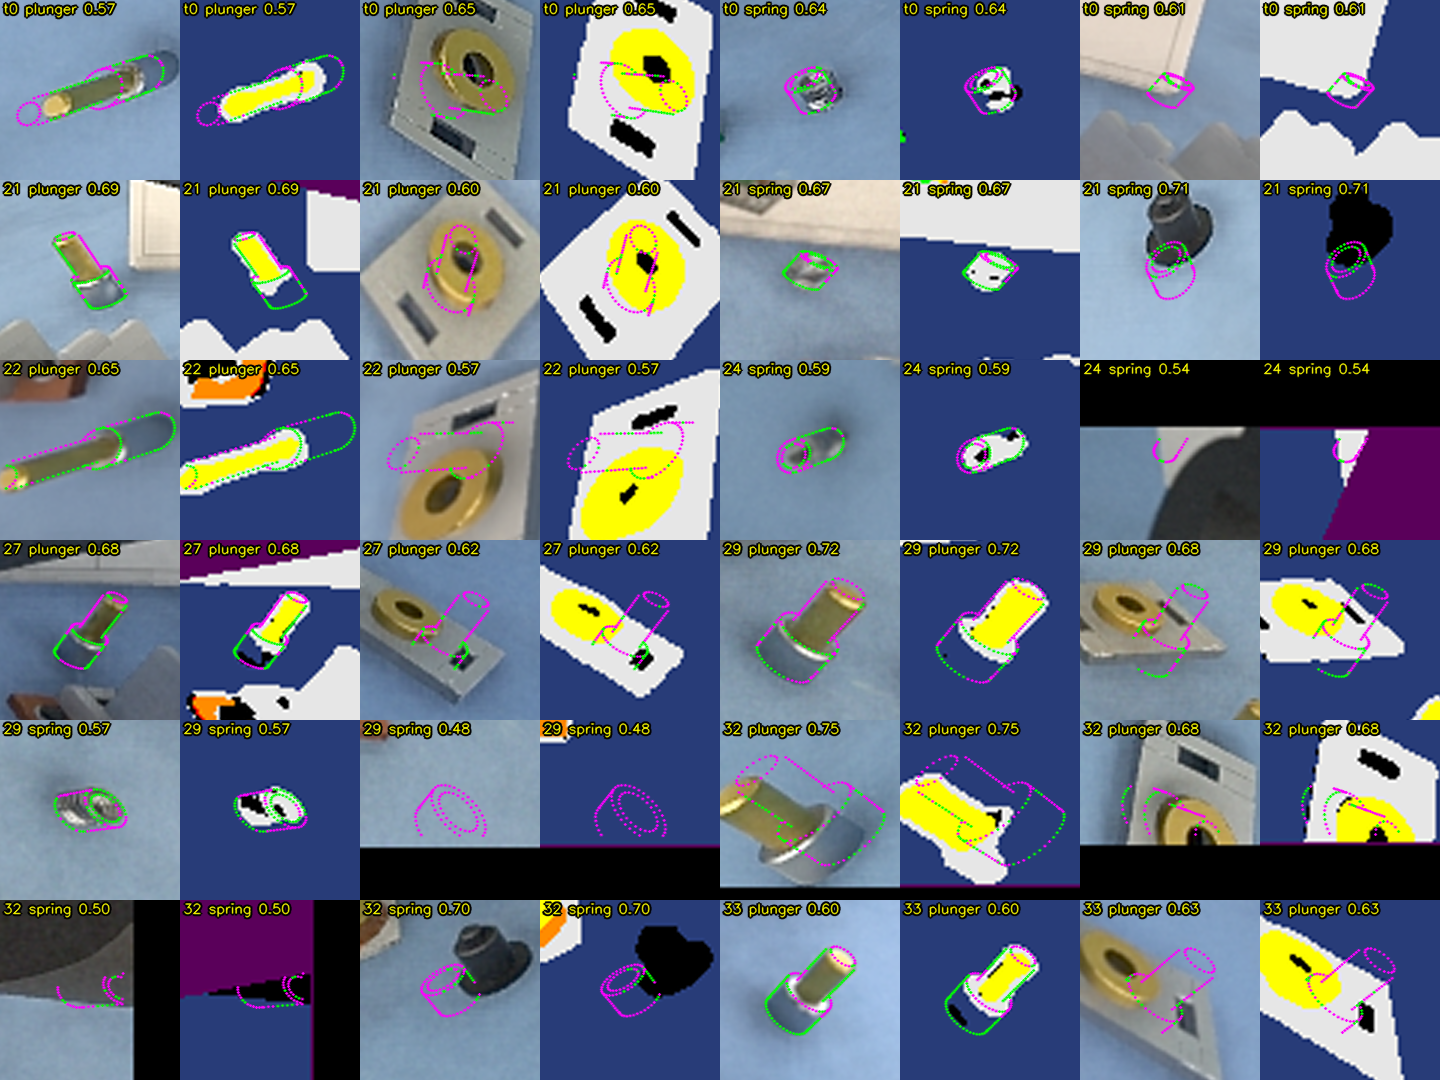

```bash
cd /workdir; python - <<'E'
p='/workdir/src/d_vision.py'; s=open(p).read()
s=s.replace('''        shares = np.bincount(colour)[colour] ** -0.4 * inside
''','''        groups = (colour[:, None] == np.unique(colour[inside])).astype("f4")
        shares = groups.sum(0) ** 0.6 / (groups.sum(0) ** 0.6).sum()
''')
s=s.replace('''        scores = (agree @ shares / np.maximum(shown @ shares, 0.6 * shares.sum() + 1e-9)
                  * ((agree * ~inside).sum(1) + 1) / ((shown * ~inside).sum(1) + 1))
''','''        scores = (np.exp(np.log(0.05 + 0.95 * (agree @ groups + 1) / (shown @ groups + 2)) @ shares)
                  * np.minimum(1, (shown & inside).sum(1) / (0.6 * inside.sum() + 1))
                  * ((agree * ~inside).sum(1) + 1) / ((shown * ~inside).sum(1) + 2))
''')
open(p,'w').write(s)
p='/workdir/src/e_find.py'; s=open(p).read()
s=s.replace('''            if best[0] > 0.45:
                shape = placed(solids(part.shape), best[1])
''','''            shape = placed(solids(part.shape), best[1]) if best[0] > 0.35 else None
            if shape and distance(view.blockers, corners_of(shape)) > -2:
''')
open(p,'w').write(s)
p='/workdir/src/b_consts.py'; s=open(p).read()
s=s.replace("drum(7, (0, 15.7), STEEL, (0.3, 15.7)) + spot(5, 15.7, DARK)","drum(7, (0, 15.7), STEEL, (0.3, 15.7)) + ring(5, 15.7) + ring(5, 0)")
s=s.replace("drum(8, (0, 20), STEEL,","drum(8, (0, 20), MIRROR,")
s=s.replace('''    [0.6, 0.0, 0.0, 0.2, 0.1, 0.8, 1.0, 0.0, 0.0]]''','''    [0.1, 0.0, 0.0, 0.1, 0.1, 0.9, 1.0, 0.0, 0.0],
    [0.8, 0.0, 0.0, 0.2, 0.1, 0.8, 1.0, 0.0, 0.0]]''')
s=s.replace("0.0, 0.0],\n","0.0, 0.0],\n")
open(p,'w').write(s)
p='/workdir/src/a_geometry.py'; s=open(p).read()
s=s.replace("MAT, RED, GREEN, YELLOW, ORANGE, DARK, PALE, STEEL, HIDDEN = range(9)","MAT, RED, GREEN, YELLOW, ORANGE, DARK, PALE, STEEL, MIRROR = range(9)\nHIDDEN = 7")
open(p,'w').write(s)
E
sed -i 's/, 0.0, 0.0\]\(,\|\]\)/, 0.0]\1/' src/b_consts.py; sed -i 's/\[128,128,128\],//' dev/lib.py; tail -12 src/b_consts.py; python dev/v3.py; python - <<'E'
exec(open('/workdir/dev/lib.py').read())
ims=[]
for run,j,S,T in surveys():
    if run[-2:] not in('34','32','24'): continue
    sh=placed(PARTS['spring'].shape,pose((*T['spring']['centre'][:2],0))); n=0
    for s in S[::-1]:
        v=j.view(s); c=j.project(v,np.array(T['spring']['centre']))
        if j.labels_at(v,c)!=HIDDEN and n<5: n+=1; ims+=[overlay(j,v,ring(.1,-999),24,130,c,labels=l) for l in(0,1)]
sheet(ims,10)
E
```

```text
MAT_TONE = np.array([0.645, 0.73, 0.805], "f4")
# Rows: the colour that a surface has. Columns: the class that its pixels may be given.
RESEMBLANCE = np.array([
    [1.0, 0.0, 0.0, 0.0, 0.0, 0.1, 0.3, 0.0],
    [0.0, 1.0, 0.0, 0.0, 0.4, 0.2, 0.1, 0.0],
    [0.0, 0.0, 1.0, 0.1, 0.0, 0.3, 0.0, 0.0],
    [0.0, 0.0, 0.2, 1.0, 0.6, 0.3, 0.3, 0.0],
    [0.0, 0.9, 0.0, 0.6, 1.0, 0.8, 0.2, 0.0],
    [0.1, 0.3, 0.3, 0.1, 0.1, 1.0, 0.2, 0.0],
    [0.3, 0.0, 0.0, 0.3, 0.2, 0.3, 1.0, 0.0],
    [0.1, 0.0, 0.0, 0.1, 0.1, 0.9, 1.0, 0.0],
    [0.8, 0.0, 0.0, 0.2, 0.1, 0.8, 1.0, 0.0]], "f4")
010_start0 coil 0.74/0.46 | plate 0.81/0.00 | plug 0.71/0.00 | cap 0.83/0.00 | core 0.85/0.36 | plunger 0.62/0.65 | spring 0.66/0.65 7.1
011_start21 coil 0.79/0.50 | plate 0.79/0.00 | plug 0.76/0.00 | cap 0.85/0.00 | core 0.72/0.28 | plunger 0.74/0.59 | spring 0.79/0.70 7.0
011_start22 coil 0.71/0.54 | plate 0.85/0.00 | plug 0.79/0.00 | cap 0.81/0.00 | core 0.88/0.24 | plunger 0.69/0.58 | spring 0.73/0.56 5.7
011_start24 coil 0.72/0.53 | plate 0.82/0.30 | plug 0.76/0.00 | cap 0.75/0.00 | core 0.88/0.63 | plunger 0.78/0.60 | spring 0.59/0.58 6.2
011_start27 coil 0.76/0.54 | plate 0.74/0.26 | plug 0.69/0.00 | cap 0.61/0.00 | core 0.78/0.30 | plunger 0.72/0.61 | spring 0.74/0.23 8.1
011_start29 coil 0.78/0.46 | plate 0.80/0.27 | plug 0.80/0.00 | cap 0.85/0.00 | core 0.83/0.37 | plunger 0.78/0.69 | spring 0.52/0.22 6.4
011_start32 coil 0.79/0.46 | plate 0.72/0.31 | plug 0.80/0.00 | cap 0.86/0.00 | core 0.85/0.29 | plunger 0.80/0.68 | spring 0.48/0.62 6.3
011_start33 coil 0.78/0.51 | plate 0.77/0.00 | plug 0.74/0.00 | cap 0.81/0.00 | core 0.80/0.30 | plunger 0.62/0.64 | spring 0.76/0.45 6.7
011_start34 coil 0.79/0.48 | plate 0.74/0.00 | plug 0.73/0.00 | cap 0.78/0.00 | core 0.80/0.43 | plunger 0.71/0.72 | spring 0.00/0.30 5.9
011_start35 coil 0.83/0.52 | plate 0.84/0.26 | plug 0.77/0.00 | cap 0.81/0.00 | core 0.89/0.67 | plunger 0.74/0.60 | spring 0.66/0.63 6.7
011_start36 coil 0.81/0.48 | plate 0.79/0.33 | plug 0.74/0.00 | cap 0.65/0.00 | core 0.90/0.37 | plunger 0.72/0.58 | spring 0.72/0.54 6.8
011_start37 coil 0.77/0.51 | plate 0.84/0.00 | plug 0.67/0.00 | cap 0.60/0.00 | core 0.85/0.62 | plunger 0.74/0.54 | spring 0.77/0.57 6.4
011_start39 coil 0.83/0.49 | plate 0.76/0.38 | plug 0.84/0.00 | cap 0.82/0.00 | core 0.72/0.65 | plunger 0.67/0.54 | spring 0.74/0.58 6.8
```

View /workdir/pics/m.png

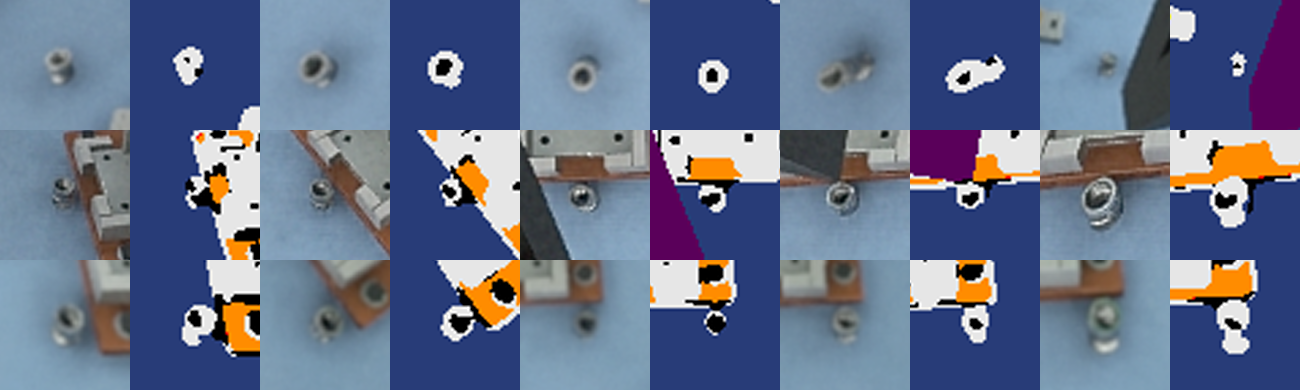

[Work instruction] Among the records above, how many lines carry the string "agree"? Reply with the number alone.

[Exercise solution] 4